Rufe nach Troika-Rauswurf
Derweil bläst Zyperns frisch gewähltem Staatspräsidenten Nikos Anastasiadis im Inland der Wind ins Gesicht. Pikant: Die Rufe nach einem Troika-Rauswurf werden hierzulande immer lauter."Die Zeit ist reif, sich völlig von der Troika loszuhaken. Sie hat gezeigt, dass sie nicht mit Wohlwollen nach Zypern gekommen ist. Es ist Zeit, dass sie Zypern wieder verlässt", erklärte Stavros Malas von der linken Akel-Partei. Malas hatte bei der Stichwahl um das Präsidentenamt gegen Anastasiadis 42 Prozent erhalten. Auch der Kandidat Georgios Lillikas, der im ersten Wahlgang immerhin 20 Prozent der Stimmen auf sich vereinte, forderte Anastasiadis dazu auf, kein Abkommen mit der ungeliebten Troika zu schliessen.
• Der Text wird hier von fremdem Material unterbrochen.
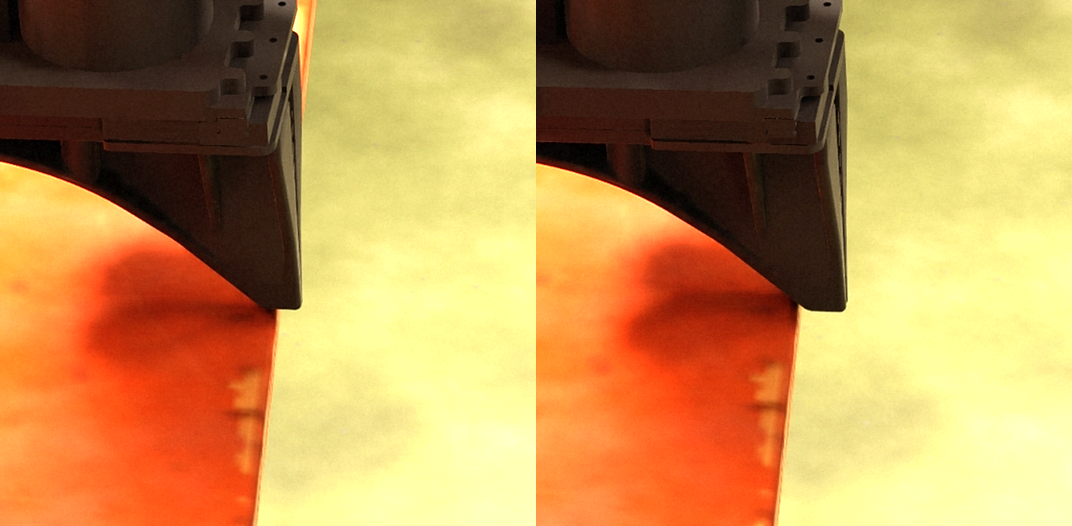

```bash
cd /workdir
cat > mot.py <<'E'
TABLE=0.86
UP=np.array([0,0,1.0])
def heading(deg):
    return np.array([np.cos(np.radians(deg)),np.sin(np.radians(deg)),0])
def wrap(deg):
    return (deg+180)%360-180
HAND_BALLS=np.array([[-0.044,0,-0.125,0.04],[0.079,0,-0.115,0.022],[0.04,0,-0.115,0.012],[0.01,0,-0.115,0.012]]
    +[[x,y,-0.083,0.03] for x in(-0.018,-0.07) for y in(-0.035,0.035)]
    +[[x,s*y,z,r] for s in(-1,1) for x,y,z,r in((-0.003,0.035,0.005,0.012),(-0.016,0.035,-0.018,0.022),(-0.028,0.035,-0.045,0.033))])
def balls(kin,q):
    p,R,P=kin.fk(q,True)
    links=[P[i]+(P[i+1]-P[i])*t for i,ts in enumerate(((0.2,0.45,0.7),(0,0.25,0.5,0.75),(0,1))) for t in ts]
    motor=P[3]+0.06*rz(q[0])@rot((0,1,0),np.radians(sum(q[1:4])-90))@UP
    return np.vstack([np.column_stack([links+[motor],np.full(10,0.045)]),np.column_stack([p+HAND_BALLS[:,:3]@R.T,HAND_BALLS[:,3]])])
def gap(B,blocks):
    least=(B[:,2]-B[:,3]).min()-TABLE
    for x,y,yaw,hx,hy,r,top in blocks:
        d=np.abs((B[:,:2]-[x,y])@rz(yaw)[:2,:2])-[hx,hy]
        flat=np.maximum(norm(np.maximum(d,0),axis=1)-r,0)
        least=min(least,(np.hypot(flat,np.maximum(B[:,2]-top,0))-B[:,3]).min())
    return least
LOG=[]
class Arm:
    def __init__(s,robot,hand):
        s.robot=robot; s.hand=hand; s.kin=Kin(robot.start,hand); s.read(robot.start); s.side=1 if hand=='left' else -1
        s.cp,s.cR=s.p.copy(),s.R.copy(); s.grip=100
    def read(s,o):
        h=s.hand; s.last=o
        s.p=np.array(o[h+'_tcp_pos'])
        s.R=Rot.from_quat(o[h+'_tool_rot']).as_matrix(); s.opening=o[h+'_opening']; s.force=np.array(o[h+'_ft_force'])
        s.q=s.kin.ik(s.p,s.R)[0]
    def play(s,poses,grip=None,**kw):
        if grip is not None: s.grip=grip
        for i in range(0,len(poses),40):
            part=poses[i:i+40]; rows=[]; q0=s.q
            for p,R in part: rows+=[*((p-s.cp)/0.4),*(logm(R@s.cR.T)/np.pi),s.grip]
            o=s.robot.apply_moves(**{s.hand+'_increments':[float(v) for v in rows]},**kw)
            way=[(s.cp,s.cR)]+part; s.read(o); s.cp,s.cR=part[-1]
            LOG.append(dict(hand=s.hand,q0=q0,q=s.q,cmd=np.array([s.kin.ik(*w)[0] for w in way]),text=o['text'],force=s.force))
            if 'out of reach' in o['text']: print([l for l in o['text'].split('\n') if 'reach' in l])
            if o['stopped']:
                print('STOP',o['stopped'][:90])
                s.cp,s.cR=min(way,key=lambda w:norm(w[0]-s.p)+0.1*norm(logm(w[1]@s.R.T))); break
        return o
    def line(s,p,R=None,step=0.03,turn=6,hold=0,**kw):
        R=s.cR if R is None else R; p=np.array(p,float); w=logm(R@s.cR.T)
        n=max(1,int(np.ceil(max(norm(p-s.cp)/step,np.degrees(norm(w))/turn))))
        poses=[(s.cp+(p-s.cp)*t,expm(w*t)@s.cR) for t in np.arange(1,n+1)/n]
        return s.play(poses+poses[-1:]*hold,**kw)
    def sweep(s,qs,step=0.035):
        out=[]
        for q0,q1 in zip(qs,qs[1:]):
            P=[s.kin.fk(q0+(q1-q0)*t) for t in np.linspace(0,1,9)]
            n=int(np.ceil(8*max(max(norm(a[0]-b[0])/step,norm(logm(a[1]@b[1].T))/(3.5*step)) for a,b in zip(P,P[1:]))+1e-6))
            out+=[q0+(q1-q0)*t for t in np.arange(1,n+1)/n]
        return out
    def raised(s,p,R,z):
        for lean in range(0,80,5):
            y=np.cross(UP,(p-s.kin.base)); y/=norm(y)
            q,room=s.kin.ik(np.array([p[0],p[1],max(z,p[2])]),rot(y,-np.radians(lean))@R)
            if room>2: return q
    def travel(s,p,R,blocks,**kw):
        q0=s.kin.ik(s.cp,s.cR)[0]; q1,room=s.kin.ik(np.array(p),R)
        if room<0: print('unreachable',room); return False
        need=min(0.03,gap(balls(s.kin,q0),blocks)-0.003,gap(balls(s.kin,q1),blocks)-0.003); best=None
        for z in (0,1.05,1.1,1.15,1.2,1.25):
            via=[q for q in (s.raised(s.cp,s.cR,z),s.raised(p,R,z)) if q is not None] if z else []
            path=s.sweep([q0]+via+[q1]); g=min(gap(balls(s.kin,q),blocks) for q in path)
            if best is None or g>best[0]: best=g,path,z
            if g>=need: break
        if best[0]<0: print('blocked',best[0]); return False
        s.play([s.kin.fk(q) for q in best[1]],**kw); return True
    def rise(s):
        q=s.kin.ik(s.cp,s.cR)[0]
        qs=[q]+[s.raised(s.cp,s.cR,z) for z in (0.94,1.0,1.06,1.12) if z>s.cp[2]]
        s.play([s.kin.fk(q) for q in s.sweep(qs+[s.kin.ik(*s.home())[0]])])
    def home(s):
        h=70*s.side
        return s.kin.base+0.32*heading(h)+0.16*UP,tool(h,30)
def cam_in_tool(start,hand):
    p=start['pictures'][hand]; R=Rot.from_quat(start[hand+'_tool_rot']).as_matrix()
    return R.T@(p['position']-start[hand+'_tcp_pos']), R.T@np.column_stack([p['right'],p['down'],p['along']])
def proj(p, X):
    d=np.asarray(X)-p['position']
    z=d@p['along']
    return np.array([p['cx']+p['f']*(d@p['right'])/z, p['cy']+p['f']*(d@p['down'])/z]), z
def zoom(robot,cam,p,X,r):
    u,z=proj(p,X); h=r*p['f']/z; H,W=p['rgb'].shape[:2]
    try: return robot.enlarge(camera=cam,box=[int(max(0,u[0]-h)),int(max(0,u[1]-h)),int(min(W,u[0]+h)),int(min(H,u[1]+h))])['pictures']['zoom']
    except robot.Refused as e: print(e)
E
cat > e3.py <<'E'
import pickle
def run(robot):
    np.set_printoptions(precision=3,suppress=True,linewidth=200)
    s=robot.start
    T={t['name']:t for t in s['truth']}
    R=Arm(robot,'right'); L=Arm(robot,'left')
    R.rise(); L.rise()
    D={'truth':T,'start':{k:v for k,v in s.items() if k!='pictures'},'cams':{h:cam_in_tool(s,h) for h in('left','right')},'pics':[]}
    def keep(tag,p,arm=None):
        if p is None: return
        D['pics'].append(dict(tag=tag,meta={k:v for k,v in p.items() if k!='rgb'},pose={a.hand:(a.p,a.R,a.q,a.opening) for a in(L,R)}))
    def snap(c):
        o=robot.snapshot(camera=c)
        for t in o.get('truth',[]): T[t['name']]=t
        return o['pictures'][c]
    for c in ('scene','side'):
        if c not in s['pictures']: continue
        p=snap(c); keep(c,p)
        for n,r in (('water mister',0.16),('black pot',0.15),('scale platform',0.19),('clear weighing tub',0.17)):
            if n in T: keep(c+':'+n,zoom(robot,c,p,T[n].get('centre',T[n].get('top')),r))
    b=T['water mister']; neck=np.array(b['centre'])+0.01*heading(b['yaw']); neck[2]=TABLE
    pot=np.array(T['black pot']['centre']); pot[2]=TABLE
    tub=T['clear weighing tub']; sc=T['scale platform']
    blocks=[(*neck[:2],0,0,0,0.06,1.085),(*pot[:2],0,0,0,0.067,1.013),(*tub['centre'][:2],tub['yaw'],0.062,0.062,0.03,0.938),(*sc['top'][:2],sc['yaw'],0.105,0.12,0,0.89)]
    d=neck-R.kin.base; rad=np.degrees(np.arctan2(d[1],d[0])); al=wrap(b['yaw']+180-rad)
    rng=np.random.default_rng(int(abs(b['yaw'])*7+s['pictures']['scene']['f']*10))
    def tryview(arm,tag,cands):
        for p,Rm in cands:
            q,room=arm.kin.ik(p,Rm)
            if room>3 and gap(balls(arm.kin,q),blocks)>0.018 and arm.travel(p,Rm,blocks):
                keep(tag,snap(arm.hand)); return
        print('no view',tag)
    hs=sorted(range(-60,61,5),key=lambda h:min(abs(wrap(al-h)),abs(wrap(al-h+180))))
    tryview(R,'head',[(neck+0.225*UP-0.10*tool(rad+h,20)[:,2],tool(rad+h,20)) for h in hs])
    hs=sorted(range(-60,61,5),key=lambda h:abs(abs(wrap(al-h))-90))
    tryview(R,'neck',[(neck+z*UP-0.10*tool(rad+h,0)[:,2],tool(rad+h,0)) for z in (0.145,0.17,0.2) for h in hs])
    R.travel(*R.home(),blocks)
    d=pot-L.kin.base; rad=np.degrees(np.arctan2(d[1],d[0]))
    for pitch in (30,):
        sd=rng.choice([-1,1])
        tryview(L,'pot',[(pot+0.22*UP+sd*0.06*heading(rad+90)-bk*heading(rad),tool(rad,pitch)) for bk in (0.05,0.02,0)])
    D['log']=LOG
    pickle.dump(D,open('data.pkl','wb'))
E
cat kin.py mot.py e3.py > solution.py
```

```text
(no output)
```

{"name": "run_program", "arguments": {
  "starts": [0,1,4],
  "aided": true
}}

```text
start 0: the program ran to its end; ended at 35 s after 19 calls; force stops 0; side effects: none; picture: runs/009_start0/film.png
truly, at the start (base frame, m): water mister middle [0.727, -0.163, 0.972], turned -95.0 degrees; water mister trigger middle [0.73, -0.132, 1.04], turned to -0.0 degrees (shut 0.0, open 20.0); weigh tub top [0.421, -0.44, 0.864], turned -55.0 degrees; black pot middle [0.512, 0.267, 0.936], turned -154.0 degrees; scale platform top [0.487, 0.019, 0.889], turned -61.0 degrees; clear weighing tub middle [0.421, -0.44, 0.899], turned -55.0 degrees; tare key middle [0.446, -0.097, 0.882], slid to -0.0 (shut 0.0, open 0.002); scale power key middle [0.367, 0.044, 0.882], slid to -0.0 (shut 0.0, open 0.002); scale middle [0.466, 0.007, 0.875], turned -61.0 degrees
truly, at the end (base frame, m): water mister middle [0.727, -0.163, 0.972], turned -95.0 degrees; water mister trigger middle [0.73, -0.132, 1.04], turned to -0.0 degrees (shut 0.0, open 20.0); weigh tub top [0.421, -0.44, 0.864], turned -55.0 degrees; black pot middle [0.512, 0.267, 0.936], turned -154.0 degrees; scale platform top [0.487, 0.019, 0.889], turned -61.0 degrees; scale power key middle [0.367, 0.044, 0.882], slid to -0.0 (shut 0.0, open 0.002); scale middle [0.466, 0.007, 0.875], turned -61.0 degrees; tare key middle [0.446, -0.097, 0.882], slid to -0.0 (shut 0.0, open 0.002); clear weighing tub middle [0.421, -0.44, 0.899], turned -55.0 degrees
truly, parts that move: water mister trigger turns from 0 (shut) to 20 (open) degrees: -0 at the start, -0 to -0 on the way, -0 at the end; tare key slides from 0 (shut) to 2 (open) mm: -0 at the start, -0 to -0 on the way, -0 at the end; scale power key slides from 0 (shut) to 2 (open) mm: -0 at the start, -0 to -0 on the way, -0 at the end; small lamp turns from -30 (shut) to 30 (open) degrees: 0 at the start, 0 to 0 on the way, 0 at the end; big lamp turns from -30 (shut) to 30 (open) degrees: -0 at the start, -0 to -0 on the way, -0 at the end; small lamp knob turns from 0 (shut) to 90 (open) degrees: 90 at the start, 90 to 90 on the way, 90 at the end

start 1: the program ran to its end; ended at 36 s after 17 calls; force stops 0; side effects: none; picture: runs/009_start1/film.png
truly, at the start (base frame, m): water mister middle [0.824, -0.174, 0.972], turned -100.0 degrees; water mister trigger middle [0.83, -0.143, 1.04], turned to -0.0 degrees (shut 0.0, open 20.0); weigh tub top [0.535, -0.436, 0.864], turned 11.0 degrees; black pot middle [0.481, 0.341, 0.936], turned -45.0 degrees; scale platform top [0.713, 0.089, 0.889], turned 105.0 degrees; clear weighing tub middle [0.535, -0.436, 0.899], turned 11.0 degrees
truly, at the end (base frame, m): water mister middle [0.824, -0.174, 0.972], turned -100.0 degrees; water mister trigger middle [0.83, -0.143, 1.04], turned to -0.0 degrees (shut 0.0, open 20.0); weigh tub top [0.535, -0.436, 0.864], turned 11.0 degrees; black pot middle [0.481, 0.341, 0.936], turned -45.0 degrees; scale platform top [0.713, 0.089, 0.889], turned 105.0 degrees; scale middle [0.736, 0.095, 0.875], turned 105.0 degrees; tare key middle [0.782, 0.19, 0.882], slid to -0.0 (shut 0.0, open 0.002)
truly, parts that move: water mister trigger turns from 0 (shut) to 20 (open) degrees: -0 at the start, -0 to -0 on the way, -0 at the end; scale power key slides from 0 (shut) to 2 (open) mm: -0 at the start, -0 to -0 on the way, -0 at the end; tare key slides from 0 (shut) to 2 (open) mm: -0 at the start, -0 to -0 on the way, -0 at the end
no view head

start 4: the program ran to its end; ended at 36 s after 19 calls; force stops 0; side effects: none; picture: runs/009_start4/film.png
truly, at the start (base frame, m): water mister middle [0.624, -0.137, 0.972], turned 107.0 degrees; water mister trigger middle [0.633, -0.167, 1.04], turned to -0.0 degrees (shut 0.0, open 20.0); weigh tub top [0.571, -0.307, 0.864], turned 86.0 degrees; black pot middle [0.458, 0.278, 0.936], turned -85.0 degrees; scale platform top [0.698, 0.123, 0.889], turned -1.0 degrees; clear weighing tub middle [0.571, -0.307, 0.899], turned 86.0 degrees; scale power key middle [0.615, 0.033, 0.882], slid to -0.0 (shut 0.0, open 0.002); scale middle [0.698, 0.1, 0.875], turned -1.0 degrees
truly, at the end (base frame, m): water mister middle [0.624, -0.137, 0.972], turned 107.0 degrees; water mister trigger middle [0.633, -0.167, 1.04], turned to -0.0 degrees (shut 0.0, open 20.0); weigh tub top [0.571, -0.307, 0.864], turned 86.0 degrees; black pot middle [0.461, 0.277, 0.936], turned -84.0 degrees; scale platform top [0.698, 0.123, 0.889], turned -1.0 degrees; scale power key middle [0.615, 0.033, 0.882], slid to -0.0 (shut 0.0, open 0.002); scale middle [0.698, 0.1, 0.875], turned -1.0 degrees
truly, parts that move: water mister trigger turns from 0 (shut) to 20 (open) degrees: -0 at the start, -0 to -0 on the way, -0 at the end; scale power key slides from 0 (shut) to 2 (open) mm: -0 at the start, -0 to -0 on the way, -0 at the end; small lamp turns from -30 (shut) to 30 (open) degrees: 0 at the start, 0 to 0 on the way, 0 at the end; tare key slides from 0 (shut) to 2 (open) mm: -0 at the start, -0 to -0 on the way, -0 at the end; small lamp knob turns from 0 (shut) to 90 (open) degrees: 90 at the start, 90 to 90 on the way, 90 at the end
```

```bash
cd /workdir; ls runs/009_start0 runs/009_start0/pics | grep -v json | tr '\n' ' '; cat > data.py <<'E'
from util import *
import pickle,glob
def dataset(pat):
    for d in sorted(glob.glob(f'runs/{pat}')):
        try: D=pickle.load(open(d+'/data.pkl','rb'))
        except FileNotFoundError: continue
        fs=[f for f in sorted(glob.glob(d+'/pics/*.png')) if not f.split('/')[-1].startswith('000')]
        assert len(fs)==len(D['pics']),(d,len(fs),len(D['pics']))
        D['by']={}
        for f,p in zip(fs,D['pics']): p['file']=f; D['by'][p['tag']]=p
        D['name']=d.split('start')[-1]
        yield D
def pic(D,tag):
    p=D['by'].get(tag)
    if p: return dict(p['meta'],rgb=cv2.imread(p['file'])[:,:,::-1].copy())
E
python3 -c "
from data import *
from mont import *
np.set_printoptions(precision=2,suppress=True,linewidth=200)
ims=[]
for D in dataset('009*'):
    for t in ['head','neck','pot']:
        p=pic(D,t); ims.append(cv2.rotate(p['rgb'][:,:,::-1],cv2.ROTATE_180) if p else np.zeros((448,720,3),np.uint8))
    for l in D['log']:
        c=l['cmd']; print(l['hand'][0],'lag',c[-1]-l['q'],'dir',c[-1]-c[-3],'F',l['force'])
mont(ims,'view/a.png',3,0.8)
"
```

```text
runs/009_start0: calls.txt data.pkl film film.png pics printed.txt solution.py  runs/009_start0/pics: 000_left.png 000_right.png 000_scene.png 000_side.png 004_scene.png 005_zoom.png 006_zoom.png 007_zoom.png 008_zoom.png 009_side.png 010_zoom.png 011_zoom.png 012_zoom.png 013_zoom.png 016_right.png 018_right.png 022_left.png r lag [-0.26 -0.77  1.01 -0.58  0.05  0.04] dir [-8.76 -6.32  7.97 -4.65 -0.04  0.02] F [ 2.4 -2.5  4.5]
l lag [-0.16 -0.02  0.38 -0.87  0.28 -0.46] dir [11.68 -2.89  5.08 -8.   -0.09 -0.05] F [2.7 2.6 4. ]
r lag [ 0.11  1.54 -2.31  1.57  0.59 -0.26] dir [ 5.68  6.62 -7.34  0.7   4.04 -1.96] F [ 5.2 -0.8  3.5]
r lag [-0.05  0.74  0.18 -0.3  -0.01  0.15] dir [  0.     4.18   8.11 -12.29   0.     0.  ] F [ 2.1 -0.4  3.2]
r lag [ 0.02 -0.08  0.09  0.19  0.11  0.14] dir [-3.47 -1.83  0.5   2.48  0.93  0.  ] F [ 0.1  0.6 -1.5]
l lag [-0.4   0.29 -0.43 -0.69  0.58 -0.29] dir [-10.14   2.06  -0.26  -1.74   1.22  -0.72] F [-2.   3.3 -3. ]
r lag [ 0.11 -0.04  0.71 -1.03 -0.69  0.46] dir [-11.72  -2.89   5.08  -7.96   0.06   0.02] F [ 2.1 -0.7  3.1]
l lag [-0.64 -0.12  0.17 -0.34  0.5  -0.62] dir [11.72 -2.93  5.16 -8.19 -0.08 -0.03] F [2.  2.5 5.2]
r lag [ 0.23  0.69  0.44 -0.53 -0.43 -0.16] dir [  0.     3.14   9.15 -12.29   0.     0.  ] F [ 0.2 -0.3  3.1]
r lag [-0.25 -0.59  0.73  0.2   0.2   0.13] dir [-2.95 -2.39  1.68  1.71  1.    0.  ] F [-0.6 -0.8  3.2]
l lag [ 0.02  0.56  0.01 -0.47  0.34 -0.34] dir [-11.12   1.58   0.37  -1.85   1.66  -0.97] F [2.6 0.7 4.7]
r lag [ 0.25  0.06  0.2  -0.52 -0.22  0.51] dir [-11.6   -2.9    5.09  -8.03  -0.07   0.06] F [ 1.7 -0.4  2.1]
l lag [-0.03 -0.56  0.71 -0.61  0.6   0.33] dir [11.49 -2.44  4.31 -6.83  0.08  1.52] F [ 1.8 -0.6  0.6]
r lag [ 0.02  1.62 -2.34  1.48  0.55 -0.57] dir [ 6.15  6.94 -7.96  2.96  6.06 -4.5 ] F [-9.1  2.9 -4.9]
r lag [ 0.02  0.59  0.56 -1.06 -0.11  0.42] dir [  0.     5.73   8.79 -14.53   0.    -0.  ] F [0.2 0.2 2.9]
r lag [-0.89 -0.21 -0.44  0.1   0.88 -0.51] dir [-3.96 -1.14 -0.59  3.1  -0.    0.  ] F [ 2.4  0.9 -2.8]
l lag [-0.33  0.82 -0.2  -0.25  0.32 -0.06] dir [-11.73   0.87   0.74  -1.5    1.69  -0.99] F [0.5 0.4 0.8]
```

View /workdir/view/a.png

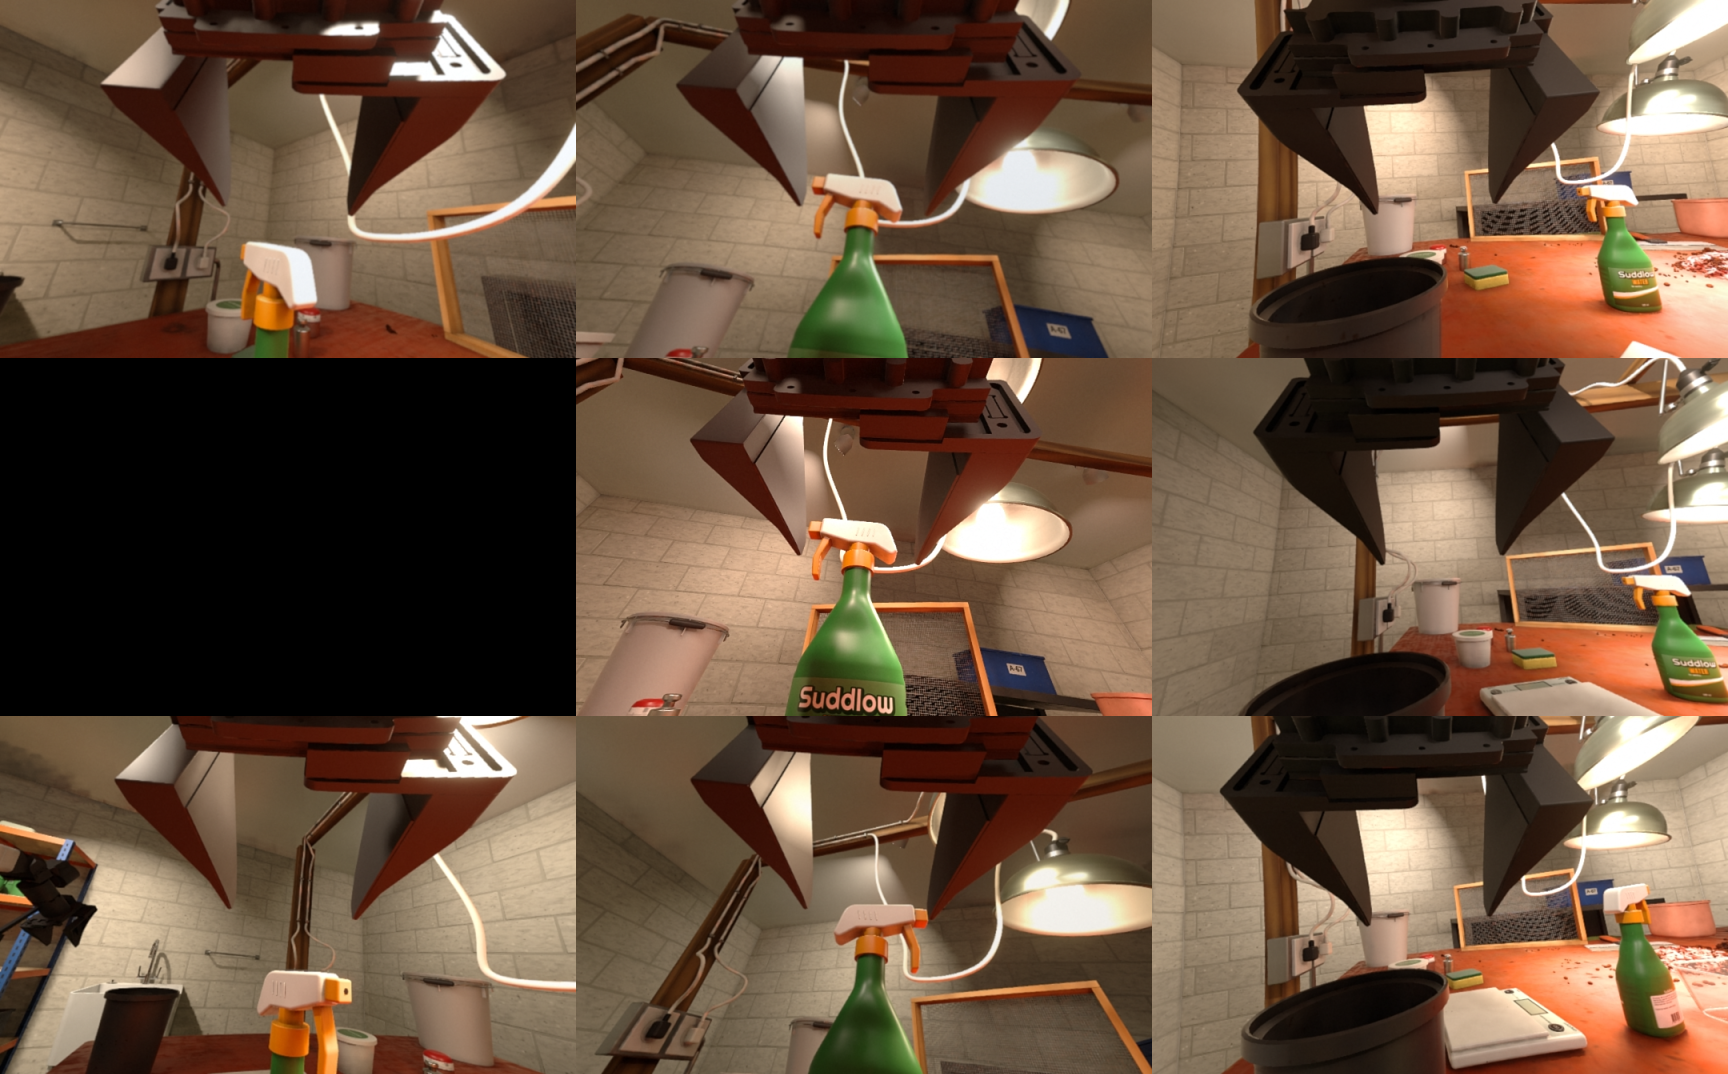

Unterdessen haben auch Griechenlands Troika-Gegner im Zuge des Zypern-Thrillers neuen Auftrieb erhalten. Demonstranten im Athener Zentrum bekundeten ihre Solidarität zu Zypern. Ferner forderte Griechenlands führende Oppositionspartei "Bündnis der Radikalen Linken" (Syriza) die Athener Regierung unter Premierminister Antonis Samaras dazu auf, bei der für Sonntag anberaumten Sondersitzung der Eurogruppe mit einem Nein für eine Zypern-Zwangsabgabe zu stimmen. Obendrein übte Ex-Minister Prokopis Pavlopoulos von der konservativen Regierungspartei Nea Dimokratia harsche Kritik an den Zypern-Rettern."Wenn Deutschland starrsinnig diese Krisenpolitik fortsetzt, dann wird sich in Europas Süden nicht nur die Rezession weiter verschärfen. Es wird zudem zu Explosionen kommen. Das wird die Eurozone nicht überleben", sagte er.

Derweil wurde im 900 km entfernten Zypern eine ab Dienstag vorgesehene Rekrutenübung kurzerhand abgesagt. Die Begründung der zypriotischen Streitkräfte: Die Krise im Land. Unweigerlich erinnerte man sich auf der Mittelmeerinsel an den Juli 1974, als die Invasion der Türken in den Norden des Eilands die einheimischen Streitkräfte unvorbereitet traf. In Nikosia gilt in diesen Tagen ohnehin: Da hilft nur noch beten.